By Bill Trott
WASHINGTON (Reuters) - Jack Germond, the gruff and rumpled "fat man" of American political journalism best known for his coverage of presidential campaigns, died on Wednesday at the age of 85.
He died "peacefully and quickly" early in the morning at his home in West Virginia after recently finishing a novel, his wife, Alice, said in an email sent to friends and journalists.
As a reporter and columnist for Gannett Newspapers, the Washington Star and the Baltimore Sun and a commentator on television shows like "The McLaughlin Group," Germond was on the top rung of political journalists.
"He had a bold journalistic ethic, and that matters. He was fortunate to spend his life working at a job he would have done for free during some halcyon times in the newspaper business," his wife wrote.
Germond was among a group of young reporters who decided to take a more behind-the-scenes look at politics in the wake of the 1960 presidential race, spurred in part by Theodore White's book, "Making of the President, 1960."
The Boston-born Germond, who covered the campaign in 1960, and his colleagues were eager to get to know the candidates but also worked to find out what was going on behind the marbled edifices of the nation's capital.
"The joy of covering politics ... is the joy of knowing America and of telling the readers how things work, to the extent you can find out," Germond wrote in his autobiography, "Fat Man in a Middle Seat."
A balding, rotund man with a gravelly voice and a taste for Scotch and the racetrack, Germond was seen by his colleagues as the epitome of a hard-nosed journalist.
He covered politics first for Gannett in Rochester and Albany, New York, and then in Washington beginning in 1961. He later served as Gannett's Washington bureau chief for four years before leaving for the Washington Star in 1973.
There, beginning in 1977, he teamed up with Jules Witcover, a former Washington Post reporter, to form one of the most respected writing duos in American journalism.
When the Star folded in 1981, they went to the Baltimore Sun where they continued their column until Germond retired at the end of 2000. Germond and Alice, his second wife, moved to West Virginia, and he still wrote occasionally for the dailybeast.com and other outlets.
Germond and Witcover also wrote a series of books together, including one on each presidential race from 1980 through 1992.
Germond died having just finished writing a political novel that he had been pondering for years, his wife said.
TOO MUCH TV SHOUTING
Germond appeared for 15 years on "The McLaughlin Group" television show as the most liberal member of a team that presented different views of Washington issues.

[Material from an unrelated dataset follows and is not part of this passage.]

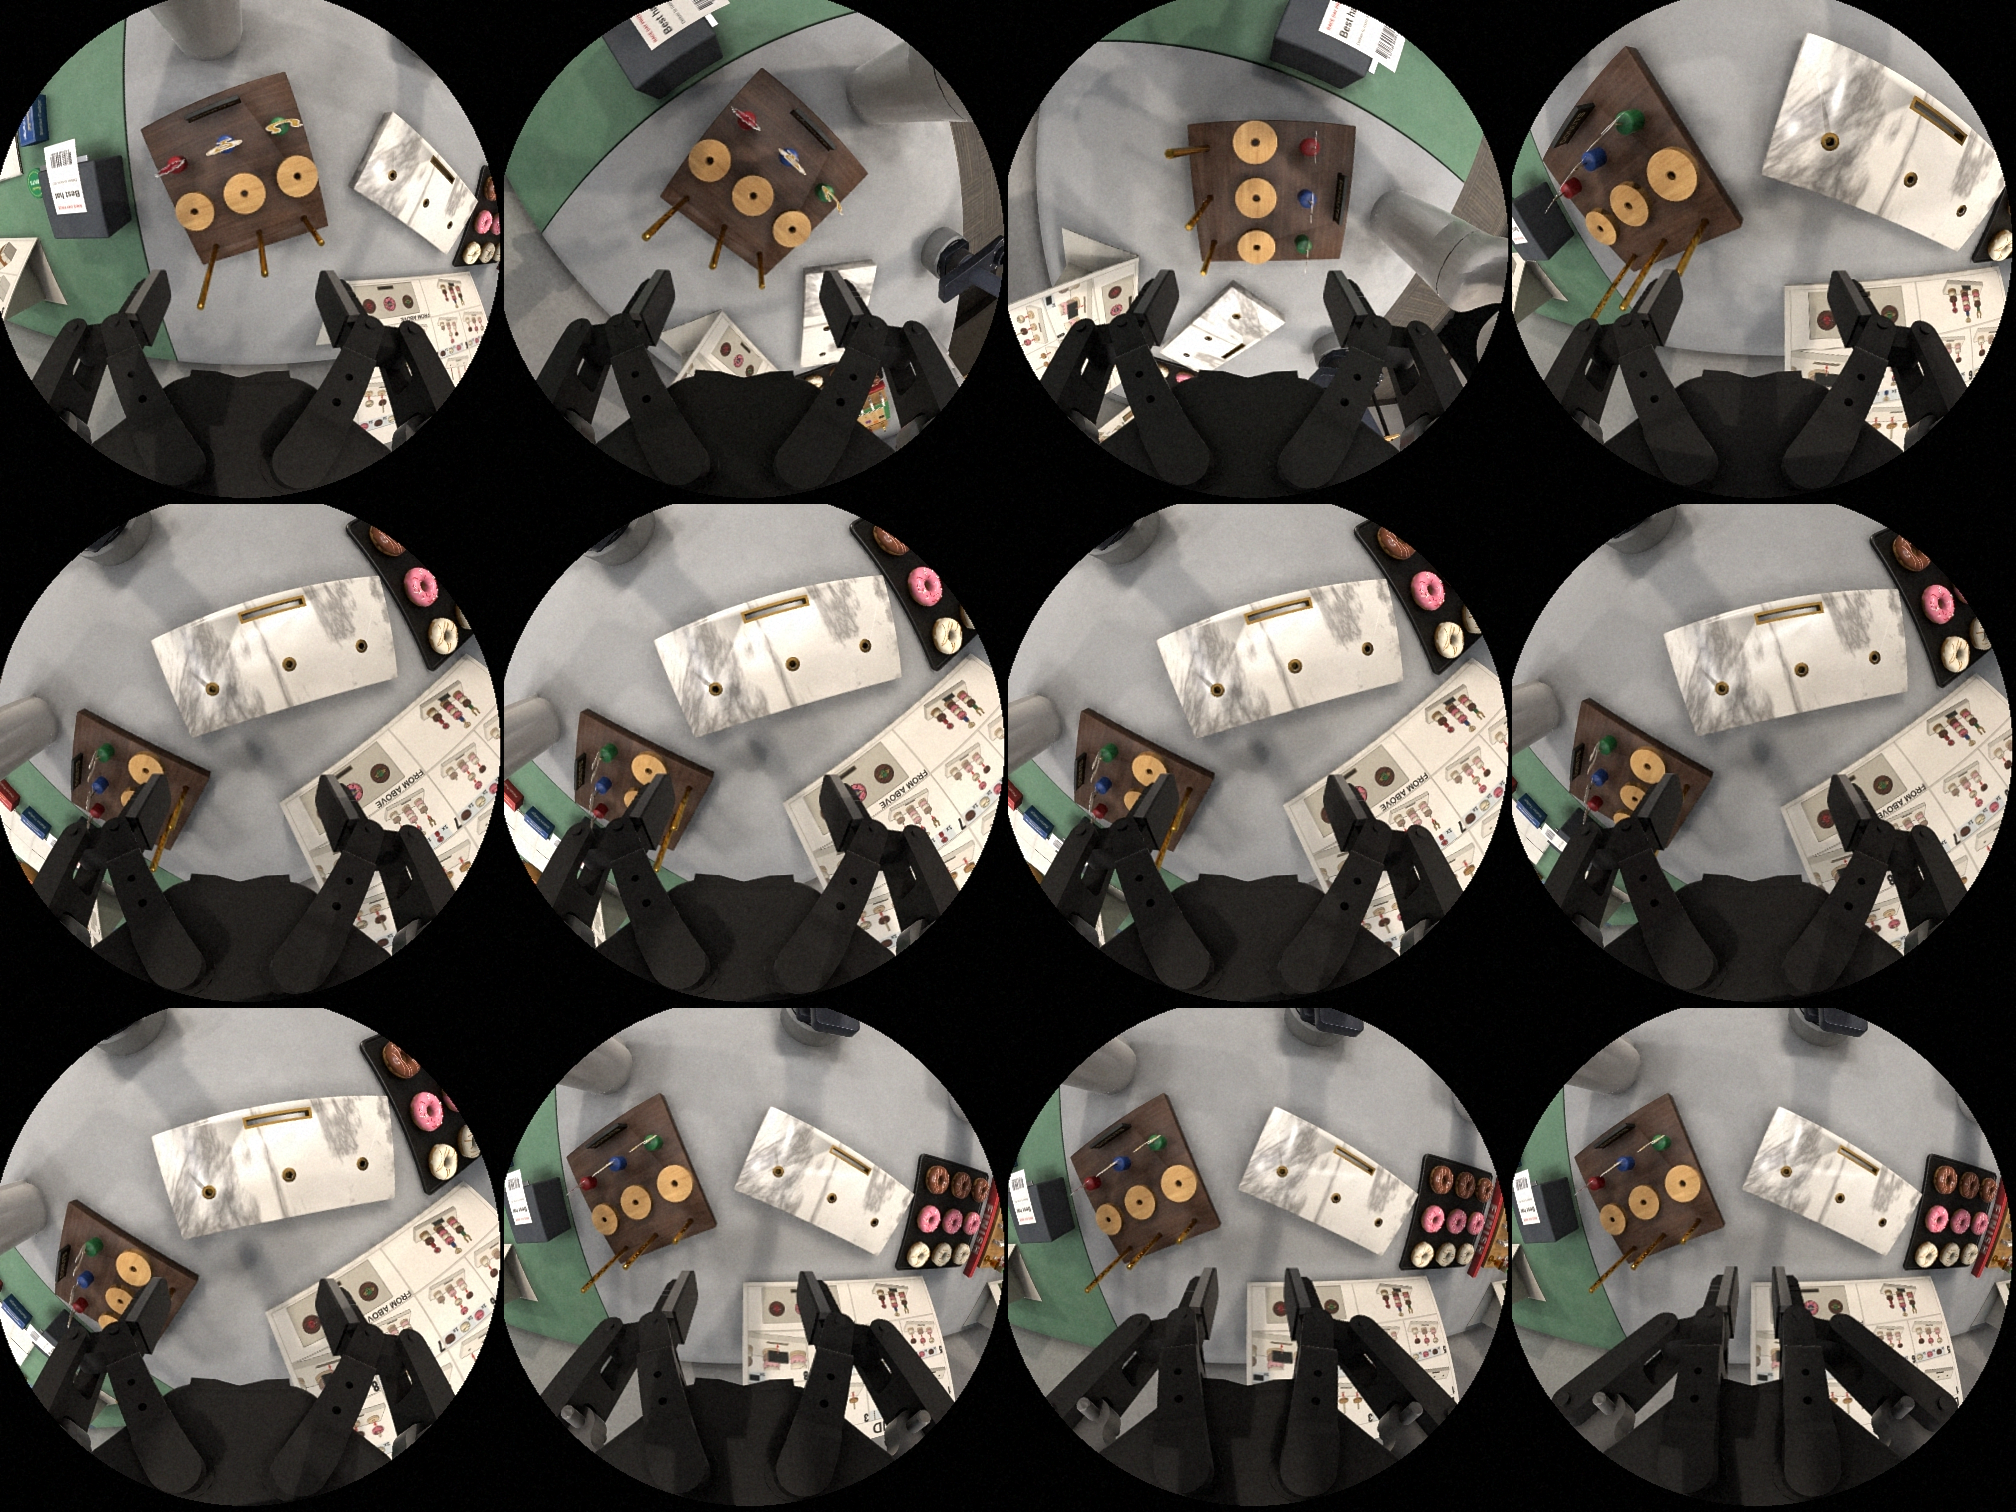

He quit when he decided the show had become too much of a shouting match and not enough of an exchange of ideas.
He also worked as an analyst on CNN and a panelist on Washington Week in Review.
Germond called himself a "leading advocate and practitioner of what the political scientists disparage as racehorse journalism, which means putting the emphasis on winners and losers rather than the issues."
By the 2000 presidential campaign, he had become disenchanted with what he saw as the programmed and poll-driven nature of the races. "Politics have gotten nastier as well as duller," Germond said.
While his writings and commentary were staples of Washington journalism, Germond said his looks and mannerisms sometimes worked against him.
He said he once did not get a job because the executives saw "a fat bald guy who looked unkempt even in a freshly pressed suit and a Brooks Brothers shirt, who played poker and the horses rather than golf, who didn't give dinner parties except for friends, and who sometimes drank too much. I was ... a cultural misfit."
But his peers saw him as a man who knew his stuff and gave good advice.
"He's got unbelievable judgment about people and politics," Paul West, the Sun's Washington bureau chief, said at the time of Germond's retirement. "He's been a father-confessor to generations of reporters."